An unarmed US Air Force plane with American and international observers flew a special flight over Ukraine Thursday in a show of solidarity after Ukraine's naval confrontation last month with Russia, the Pentagon said.
In a statement, the Pentagon called it an "extraordinary" flight under the Open Skies Treaty, which is an international accord that gives each member country the right to conduct, and the obligation to accept, unarmed military observation flights. The purpose to is promote transparency in military activities.
Normally these flights are arranged well in advance. But the treaty also permits "extraordinary," or extra, flights if two participating members agree.
Pahon said this was the first "extraordinary" Open Skies flight since 2014 in response to Russia's annexation of Crimea.
"The timing of this flight is intended to reaffirm U.S. commitment to Ukraine and other partner nations," the Pentagon said.

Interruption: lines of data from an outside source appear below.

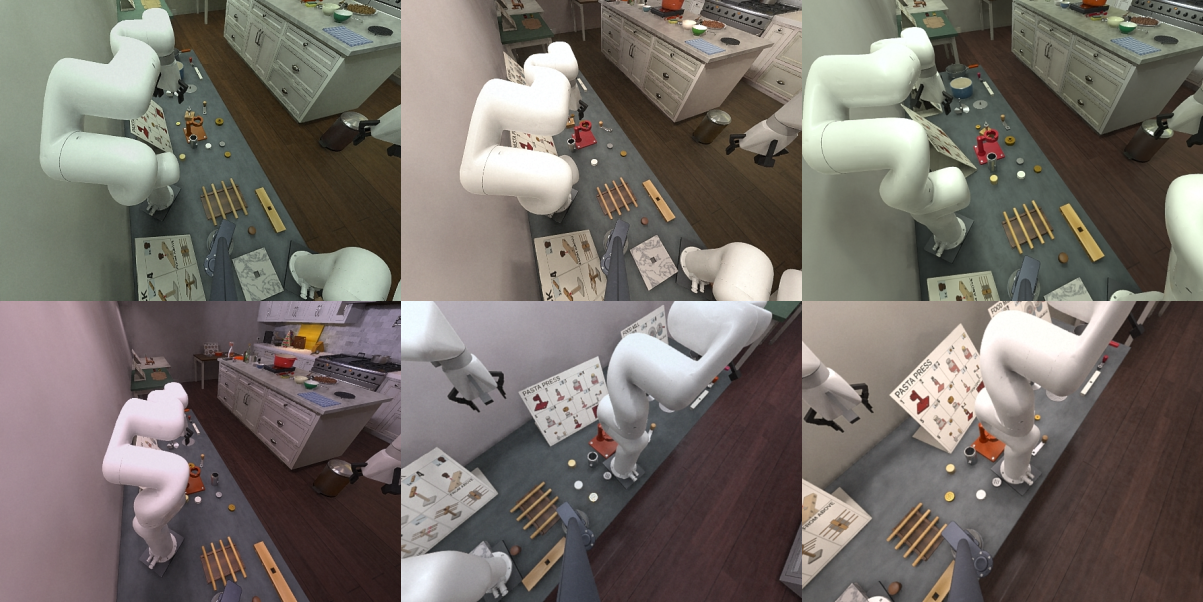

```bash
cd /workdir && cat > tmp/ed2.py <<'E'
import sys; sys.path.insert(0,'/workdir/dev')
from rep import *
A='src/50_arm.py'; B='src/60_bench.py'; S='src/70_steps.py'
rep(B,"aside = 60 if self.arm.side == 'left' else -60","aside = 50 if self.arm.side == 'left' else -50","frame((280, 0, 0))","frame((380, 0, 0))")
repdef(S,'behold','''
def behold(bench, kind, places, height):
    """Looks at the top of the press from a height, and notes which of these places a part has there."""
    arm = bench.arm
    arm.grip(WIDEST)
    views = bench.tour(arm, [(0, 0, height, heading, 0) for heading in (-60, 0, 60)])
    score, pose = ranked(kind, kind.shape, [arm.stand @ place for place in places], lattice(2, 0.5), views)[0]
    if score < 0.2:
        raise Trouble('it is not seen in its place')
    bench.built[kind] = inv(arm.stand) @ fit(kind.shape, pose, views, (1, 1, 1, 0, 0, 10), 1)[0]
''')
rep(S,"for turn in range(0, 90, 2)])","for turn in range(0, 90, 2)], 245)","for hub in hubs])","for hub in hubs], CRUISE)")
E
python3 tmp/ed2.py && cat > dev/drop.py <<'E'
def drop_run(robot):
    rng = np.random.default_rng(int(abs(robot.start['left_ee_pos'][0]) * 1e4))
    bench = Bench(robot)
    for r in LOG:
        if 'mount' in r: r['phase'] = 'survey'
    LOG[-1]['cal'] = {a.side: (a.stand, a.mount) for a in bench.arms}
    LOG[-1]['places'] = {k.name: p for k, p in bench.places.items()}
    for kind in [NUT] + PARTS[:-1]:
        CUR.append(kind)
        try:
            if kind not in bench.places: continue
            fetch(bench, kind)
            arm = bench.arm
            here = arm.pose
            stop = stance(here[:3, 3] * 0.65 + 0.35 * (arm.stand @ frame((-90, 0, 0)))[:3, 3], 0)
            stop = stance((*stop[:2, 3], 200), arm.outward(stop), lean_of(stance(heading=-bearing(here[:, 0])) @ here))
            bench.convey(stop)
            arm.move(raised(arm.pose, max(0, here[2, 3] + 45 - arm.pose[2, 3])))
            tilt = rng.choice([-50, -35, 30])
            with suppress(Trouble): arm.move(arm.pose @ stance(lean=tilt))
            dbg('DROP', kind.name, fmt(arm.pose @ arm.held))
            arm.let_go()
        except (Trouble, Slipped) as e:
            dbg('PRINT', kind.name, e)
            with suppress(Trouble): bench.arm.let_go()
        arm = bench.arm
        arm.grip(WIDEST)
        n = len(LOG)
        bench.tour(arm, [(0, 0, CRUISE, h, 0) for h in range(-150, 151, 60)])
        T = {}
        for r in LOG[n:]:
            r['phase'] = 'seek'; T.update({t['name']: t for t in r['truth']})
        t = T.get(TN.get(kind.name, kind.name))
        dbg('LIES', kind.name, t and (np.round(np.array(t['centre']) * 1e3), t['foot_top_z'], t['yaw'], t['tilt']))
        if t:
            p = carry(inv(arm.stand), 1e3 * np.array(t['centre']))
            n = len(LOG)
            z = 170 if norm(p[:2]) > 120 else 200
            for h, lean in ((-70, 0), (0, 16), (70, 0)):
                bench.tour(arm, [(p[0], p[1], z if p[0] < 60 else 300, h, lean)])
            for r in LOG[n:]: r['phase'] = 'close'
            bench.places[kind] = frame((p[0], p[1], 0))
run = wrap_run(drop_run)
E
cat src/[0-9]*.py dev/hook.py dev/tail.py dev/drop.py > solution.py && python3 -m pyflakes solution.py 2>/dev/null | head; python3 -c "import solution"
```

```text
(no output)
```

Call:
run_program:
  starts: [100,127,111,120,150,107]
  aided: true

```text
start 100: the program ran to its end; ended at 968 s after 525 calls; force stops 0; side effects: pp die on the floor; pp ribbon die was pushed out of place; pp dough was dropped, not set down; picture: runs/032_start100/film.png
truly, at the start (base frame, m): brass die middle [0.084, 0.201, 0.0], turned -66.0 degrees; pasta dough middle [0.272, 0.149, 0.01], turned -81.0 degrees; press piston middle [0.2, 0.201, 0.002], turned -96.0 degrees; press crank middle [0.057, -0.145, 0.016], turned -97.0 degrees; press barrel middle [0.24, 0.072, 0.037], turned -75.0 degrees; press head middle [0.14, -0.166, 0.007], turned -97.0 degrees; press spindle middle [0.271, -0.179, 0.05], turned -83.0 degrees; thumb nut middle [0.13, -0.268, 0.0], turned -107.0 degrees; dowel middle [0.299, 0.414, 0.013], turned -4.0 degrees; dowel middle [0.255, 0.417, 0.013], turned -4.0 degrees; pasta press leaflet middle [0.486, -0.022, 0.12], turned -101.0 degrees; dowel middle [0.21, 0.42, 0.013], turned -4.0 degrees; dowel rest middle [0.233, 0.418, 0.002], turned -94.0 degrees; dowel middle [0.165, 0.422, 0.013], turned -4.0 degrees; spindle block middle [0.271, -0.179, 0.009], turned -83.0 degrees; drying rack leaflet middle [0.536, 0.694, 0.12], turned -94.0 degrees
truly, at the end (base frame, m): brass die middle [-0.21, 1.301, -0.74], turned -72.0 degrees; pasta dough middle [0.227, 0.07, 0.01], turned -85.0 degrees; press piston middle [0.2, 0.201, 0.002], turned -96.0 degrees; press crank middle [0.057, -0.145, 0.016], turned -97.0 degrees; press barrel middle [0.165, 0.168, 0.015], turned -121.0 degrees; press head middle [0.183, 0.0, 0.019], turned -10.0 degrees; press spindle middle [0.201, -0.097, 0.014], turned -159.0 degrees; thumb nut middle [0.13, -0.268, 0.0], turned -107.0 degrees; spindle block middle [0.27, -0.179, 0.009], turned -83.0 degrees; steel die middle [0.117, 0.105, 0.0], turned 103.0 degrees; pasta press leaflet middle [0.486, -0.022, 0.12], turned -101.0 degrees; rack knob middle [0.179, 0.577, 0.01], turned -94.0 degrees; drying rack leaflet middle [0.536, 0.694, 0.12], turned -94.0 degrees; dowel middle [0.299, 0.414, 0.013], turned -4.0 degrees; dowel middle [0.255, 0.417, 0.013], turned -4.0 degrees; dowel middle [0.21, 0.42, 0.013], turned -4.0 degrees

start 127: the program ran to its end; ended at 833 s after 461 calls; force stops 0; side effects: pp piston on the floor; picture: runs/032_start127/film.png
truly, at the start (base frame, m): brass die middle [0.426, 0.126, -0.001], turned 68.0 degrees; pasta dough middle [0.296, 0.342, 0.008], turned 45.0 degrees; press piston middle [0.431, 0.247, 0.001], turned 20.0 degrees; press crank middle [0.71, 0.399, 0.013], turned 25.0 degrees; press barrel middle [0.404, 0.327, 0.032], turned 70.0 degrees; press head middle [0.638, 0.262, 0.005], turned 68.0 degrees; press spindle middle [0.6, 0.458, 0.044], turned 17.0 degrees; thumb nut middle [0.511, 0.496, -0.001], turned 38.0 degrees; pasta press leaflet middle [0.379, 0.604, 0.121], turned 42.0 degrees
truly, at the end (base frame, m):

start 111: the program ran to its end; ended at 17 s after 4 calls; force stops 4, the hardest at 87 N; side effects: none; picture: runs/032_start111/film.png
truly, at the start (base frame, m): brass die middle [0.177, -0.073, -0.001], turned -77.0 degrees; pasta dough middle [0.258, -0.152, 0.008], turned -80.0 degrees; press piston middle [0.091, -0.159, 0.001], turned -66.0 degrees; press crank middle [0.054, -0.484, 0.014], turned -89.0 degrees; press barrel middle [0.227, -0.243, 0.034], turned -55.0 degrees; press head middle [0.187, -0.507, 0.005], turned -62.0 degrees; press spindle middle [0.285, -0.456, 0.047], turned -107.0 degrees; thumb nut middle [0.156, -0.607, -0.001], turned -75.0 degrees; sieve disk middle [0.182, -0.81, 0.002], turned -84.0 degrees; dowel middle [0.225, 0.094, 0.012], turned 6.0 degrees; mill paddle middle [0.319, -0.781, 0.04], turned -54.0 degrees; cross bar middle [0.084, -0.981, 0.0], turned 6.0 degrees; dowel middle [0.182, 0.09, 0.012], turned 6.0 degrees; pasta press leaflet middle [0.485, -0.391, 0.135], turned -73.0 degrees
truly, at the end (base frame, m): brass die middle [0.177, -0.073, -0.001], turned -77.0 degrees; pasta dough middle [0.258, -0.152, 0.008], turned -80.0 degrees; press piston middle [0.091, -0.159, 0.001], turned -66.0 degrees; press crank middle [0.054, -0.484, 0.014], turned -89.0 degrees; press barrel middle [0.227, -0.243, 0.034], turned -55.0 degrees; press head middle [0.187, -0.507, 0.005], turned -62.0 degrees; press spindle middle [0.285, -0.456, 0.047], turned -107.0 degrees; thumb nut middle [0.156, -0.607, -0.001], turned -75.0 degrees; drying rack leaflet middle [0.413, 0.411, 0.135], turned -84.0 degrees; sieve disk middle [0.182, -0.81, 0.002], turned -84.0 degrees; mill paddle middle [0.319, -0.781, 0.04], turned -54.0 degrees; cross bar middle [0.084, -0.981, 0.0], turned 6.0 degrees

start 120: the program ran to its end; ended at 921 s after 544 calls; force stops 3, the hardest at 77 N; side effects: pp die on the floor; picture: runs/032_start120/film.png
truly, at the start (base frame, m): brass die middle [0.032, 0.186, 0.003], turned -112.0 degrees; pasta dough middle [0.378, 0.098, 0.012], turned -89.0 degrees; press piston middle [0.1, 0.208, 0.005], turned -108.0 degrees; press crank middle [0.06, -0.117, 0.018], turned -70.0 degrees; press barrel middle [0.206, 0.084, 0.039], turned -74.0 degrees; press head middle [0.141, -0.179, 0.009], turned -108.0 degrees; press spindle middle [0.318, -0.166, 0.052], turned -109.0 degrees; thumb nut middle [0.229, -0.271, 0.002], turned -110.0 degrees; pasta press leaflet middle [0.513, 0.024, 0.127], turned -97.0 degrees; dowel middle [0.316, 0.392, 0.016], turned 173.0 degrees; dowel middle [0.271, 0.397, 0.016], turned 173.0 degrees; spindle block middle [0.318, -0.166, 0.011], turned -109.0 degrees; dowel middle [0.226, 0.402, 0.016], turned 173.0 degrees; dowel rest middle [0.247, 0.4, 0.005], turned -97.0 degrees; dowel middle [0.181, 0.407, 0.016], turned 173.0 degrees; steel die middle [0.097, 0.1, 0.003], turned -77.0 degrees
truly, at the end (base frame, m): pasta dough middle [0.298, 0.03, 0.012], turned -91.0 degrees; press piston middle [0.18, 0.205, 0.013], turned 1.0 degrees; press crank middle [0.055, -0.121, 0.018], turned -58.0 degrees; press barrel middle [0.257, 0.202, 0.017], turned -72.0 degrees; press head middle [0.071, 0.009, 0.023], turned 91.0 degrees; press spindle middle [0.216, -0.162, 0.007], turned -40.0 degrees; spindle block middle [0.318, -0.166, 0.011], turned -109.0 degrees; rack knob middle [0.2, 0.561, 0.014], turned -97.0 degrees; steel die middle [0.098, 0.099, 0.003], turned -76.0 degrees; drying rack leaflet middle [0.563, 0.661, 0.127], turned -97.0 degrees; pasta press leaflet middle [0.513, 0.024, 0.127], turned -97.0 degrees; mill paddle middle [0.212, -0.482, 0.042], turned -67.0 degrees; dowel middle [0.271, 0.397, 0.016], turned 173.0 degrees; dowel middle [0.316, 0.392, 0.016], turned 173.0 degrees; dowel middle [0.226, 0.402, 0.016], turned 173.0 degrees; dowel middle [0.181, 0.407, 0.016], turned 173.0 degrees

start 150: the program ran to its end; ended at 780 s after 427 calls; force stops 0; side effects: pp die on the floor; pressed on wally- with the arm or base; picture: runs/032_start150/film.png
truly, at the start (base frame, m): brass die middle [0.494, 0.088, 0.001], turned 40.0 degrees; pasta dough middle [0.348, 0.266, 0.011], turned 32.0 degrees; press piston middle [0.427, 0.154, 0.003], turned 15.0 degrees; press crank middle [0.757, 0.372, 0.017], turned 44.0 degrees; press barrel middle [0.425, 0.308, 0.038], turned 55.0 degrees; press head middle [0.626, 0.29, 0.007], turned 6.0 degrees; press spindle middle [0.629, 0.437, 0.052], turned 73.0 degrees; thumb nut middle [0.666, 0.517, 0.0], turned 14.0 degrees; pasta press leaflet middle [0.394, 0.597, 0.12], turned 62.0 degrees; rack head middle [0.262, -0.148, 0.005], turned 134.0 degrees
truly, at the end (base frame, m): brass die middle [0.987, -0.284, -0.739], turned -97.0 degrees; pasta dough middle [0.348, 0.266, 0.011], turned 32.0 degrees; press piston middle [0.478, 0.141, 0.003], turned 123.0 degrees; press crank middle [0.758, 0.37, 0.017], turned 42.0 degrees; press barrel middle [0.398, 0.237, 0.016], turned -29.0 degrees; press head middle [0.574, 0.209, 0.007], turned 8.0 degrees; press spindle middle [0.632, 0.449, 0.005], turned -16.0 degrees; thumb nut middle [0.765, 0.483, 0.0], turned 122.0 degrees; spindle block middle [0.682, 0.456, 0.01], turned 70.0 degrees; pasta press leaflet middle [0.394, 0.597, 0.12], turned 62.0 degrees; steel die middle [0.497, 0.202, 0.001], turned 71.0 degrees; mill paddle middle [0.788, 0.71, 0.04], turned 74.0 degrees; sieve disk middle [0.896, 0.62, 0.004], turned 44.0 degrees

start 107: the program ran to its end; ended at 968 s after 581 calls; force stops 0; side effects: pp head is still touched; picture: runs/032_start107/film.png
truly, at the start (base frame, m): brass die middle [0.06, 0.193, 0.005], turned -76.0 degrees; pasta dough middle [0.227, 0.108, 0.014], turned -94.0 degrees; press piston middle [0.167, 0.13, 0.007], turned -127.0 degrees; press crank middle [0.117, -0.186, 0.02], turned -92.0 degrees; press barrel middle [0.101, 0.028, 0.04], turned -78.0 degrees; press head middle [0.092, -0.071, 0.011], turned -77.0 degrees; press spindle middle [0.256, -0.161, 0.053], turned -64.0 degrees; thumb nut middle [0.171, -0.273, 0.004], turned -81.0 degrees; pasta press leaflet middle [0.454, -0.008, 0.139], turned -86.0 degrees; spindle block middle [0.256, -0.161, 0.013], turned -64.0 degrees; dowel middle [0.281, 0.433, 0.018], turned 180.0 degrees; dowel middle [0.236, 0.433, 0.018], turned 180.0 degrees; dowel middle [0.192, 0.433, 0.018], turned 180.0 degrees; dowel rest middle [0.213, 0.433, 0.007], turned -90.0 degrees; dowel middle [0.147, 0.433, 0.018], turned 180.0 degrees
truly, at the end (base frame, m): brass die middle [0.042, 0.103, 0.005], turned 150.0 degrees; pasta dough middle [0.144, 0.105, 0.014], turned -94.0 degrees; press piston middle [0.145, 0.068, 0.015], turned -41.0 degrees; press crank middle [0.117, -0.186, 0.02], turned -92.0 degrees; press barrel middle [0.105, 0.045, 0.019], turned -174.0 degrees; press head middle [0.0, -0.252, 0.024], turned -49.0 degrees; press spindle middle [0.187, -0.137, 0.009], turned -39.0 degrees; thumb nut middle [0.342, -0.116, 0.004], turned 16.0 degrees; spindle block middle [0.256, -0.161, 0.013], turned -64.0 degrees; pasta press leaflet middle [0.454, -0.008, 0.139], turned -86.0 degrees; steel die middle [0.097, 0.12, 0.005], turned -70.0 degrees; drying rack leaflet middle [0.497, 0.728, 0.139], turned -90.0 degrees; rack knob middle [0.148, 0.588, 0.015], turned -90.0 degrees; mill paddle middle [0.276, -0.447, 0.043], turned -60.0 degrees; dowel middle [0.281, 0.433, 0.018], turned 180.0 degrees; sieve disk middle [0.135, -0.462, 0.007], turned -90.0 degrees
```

"The United States seeks a better relationship with Russia, but this cannot happen while its unlawful and destabilizing actions continue in Ukraine and elsewhere."
Pahon said the plane that was flown over Ukraine on Thursday was an OC-135 observation aircraft with U.S., Canadian, German, French, British, Romanian and Ukrainian observers aboard.
He said the flight was requested by the arms control directorate of the Ukrainian General Staff.
Pahon said the plane had 17-member crew from the 55th Wing based at Offutt Air Force Base in Nebraska. It flew from Andrews Air Force Base in Maryland to Ramstein air base in Germany on Nov. 30 and flew over Ukraine on Thursday, he said.